Study termination and viral load at start of the study: NPar tests χ2-test frequencies.

	Observed N	Expected N	Residual
Group B1
Terminated study medication	2	4.5	2.5
Did not terminate study medication	7	4.8	2.5
Total	9
Group B2
Terminated study medication	4	4.0	0.0
Did not terminate study medication	4	4.0	0.0
Total	8
Test statistics	Group B1	Group B2
χ2 a,b	2.778	0.000
Df	1	1
Asymp. Sig.	0.096	1.000

a 2 cells (100.0%) have expected frequencies less than 5. The minimum expected cell frequency is 4.5; b 2 cells (100.0%) have expected frequencies less than 5. The minimum expected cell frequency is 4.0

No significant differences were found between the PK parameters of children with or without side effects (data not shown). However, in two children renal side effects resolved after a decrease of the indinavir or ritonavir dosage. In the four children who discontinued medication because of side effects dosage adjustments were not performed. This was because of the seriousness of the side effects and hesitation in the patients and their parents to restart indinavir.

Discussion

The studied regimen had potent antiretroviral activity with suppression of HIV in most children who remained on therapy for 1 year. However, side effects occurred frequently. No clear relation between the height of PK parameters and side effects or discontinuation of therapy were found. Still, most children in our study received indinavir/ritonavir 400/125 mg/m2 q12h which has been shown to result in significantly higher indinavir exposure compared to reference data of indinavir q8h in both adults and children [7]. This increased AUC may result in a higher incidence of side effects, especially when instructions to increase fluid intake are not sufficiently followed. This is of major concern since the occurrence of side effects poses a major threat to the adherence, whilst maintenance of adherence was the most important reason to perform this medication change. In addition, patients reported that the combination was not easy to take: the high pill burden and the bad taste of ritonavir liquid were considered as negative aspects of the new regimen. Side effects and intolerance to the medication resulted in a high number of children that discontinued the study regimen as compared to studies in children with new and easier to use HAART regimens. In a study on lopinavir/ritonavir-containing HAART in children only 2 out of 100 patients prematurely discontinued treatment [9]. However, one should be cautious to compare both studies, since the numbers of patients are relatively small and the studied patient population selected differently. Interestingly, a large proportion of children that discontinued medication in our study had detectable viral loads at baseline. Possibly, preexisting problems with adherence may have influenced our data: As a result of non-adherence plasma levels tent to fluctuate, which may induce side effects [10]. In addition non-adherent patients are more likely to be less motivated to continue medication and thus terminate study participation.

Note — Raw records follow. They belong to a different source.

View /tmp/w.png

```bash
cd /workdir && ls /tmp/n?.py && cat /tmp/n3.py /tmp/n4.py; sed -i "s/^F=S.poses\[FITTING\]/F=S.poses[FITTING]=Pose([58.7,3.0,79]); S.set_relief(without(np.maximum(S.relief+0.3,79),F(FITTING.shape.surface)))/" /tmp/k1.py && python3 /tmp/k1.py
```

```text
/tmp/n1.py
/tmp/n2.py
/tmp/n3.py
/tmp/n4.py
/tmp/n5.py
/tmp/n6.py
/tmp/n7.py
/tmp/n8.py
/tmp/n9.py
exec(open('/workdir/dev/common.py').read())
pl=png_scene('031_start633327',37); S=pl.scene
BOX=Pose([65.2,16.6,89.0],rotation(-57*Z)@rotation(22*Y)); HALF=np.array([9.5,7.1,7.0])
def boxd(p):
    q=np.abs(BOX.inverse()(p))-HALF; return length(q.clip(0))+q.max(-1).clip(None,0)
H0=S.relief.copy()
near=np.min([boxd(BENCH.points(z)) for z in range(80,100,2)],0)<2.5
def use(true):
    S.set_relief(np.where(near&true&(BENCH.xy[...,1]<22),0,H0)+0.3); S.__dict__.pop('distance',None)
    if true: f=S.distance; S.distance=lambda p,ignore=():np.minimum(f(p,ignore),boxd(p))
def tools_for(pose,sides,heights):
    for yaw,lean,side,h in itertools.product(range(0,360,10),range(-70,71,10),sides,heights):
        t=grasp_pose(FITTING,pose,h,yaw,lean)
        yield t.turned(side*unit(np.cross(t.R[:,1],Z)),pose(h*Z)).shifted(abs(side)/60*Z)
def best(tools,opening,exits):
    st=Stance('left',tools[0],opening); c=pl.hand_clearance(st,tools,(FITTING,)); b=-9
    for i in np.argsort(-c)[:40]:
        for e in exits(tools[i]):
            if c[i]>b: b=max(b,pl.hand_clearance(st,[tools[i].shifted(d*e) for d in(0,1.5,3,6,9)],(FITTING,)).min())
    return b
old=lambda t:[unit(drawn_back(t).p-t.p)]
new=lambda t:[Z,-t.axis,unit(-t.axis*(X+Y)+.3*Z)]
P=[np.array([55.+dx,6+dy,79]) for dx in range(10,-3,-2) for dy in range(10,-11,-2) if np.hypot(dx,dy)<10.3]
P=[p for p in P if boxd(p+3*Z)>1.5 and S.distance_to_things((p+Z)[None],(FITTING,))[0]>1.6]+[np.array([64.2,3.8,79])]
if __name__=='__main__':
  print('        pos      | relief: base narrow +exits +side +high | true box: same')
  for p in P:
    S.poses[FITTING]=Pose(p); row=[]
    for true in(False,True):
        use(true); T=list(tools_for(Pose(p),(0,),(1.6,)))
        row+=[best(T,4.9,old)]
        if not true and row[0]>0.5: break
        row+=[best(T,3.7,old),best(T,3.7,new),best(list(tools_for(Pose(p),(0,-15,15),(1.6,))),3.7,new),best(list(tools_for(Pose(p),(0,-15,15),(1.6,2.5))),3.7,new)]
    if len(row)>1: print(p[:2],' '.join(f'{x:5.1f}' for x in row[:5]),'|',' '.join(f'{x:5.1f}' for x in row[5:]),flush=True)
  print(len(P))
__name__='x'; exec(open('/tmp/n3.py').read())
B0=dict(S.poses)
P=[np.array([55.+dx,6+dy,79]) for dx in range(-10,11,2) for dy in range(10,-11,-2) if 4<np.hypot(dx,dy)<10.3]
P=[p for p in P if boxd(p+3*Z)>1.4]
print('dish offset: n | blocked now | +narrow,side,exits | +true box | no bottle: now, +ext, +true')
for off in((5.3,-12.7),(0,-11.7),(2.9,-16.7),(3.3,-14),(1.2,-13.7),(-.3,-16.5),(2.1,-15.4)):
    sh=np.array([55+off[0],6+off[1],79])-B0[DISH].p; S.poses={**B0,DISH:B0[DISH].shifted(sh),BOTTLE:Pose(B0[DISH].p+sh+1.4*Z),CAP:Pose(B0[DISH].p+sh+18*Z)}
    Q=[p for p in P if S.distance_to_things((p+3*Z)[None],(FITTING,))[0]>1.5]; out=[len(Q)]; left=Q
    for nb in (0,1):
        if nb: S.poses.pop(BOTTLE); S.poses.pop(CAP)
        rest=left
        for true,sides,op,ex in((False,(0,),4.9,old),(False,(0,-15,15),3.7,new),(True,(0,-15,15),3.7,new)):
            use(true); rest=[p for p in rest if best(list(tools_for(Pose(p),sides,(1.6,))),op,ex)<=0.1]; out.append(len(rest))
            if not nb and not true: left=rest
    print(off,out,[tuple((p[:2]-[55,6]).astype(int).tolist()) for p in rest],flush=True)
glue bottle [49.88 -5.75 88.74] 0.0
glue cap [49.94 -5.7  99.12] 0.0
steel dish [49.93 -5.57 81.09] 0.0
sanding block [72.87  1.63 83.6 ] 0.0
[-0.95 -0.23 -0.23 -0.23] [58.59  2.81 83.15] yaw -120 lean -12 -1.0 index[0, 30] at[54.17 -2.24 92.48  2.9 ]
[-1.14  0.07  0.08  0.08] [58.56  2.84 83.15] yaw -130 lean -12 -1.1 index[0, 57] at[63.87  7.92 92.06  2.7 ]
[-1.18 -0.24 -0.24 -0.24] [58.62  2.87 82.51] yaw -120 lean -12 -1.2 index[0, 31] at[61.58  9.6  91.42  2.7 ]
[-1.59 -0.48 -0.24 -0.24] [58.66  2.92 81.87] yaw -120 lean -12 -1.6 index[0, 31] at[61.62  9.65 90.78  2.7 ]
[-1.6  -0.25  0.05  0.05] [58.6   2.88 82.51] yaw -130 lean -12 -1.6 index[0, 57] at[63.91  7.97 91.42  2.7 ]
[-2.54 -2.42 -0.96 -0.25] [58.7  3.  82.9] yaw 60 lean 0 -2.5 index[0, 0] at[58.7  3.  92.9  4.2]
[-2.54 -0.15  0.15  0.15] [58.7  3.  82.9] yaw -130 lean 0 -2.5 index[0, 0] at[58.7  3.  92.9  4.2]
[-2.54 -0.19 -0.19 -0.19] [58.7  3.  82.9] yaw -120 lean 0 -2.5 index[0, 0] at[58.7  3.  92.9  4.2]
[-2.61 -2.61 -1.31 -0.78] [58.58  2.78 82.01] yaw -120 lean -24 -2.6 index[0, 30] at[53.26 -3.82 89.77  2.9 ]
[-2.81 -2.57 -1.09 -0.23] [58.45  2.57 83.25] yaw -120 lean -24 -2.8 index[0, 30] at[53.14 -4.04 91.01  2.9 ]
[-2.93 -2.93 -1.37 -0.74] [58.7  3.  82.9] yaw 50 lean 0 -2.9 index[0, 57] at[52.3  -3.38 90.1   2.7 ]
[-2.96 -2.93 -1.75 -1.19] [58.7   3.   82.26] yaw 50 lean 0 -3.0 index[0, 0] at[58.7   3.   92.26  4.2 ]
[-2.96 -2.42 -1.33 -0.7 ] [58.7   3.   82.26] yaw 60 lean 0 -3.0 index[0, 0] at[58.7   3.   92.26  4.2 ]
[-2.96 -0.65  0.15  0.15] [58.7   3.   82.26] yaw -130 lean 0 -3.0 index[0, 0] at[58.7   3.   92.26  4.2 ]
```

Because of the high number of side effects and patients that prematurely discontinued medication, we feel that newer and easier to use HAART regimens than indinavir/low-dose ritonavir should be used to treat HIV-1 infected children. However when these are not available indinavir combined with ritonavir can be considered as a treatment option for HIV-1 infected children.

Financial Disclosure

The authors have participated in studies that were financially supported by Merck Sharp and Dome, GlaxoSmithKline and the Aids Fonds, The Netherlands from 1997 to 1999. From 2002 until 2003, the studies received financial support from Merck Sharp and Dome, GlaxoSmithKline and Abbott. No other associations of the authors are reported that might pose a conflict of interest. There was no involvement of the previously mentioned sponsors in data collection, data analysis, the writing of this article, and article submission.